-----Original Message----- From: freeradius-users-bounces+ywang10=fsu.edu@lists.freeradius.org [mailto:freeradius-users-bounces+ywang10=fsu.edu@lists.freeradius.org] On Behalf Of Arran Cudbard-Bell Sent: Thursday, July 24, 2014 10:41 AM To: FreeRadius users mailing list Subject: Re: Freeradius authentification against Kerberos On Jul 23, 2014, at 3:47 PM, Alan DeKok <aland@deployingradius.com> wrote:
Wang, Yu wrote:
You can use third party plugins but I strongly discourage you to use EAP-TTLS with Kerberos/PAP because it has security holes.
Not really.
We use FreeRadius and NTLM.
It's 2014. MS-CHAP is only slightly harder to crack than PAP.
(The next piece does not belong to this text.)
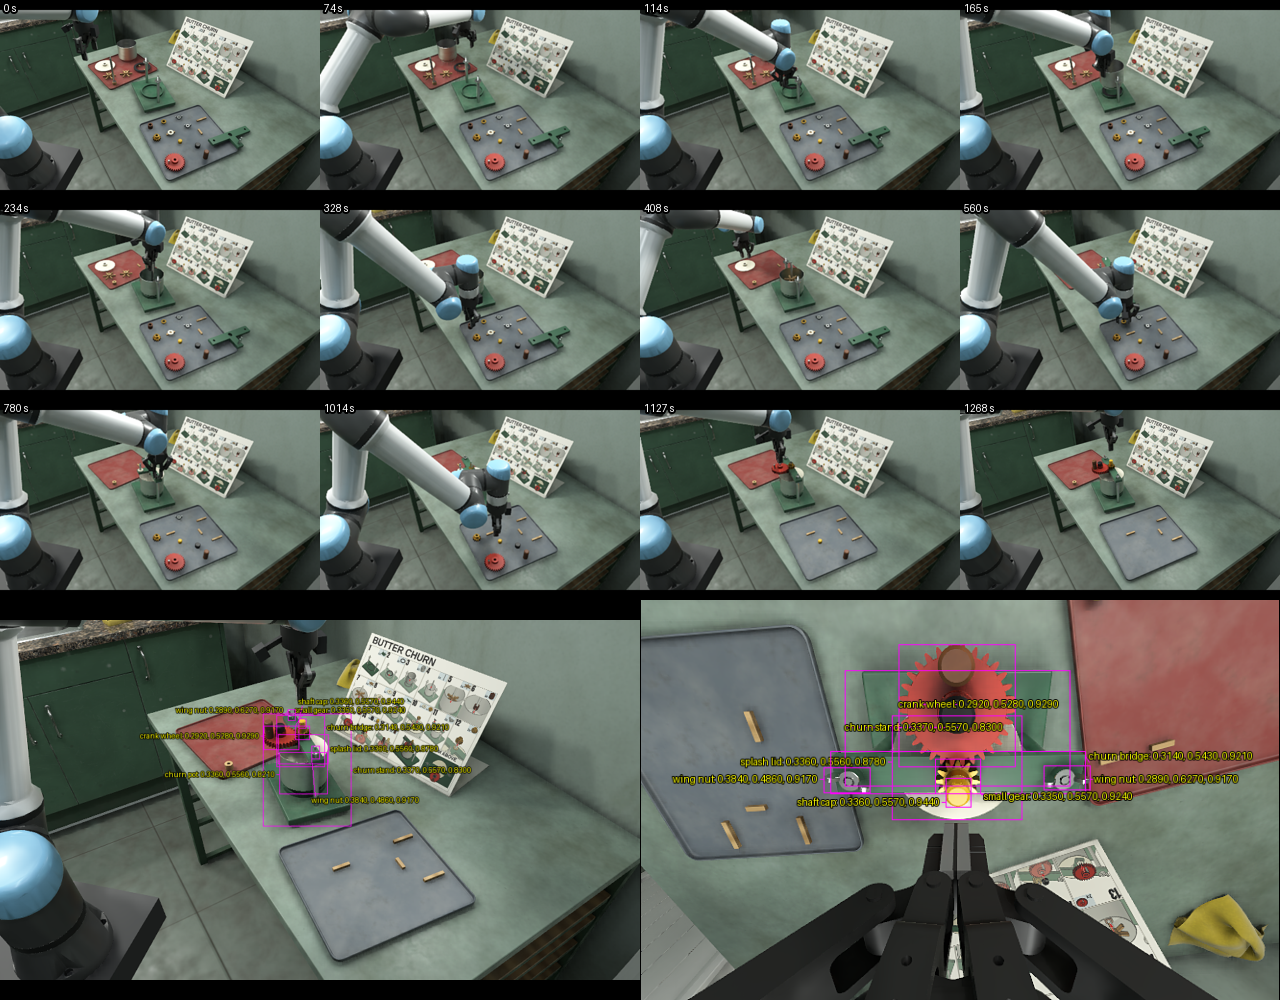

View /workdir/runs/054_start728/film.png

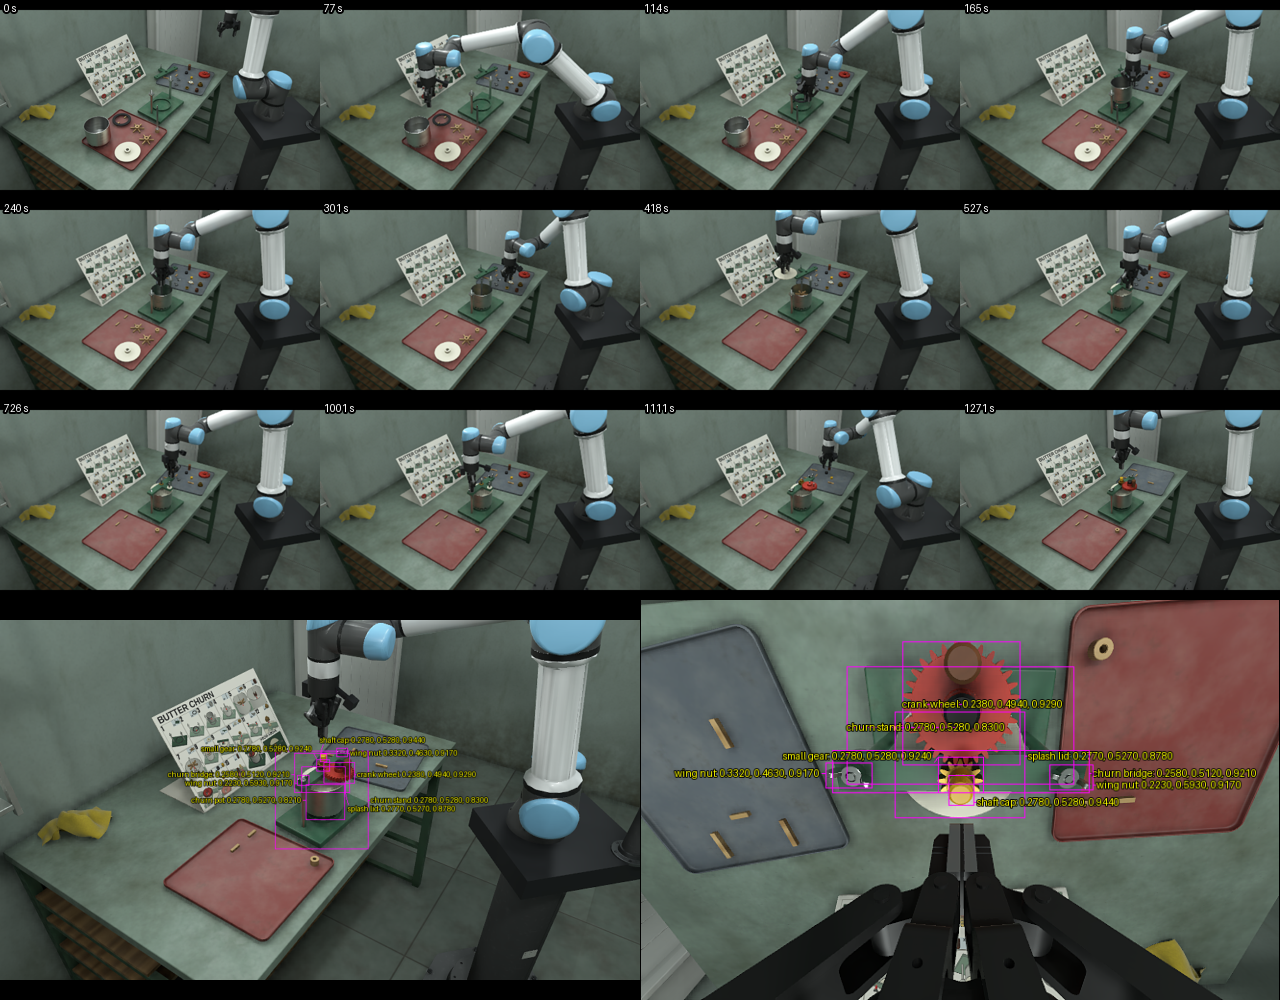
In searching more efficient method than NTLM, I looked into EAP-TTLS with Kerberos but a brother university network engineer showed me how a hacker could steal user passwords easily with EAP-TTLS/Kerberos. I completely abandoned the idea of using it.
Please enlighten me.
Just to clarify for those reading the mailing list archives. The OP doesn't really understanding what he's talking about. TTLS-PAP is secure in itself. He is referring to MITMA executed by a rogue AP.
Yes, I was referring to MITM with a rogue AP broadcasting campus SSID and harvest username and password sent in clear.
As Alan the Alans state, MS-CHAP (PEAP/TTLS-MSCHAPv2) is only slightly harder to crack with a similar attack.
It is slightly better than cleartext password. The hacker has to crack it vs just uses it right away.
A modified version of FreeRADIUS was released to enable exactly those sorts of attacks a few years ago. Don't stop using TTLS-PAP, it's fine. MITMA is a reality, especially in academic environment. Do you have other safer options? EAP-TLS is very safe but can be costly.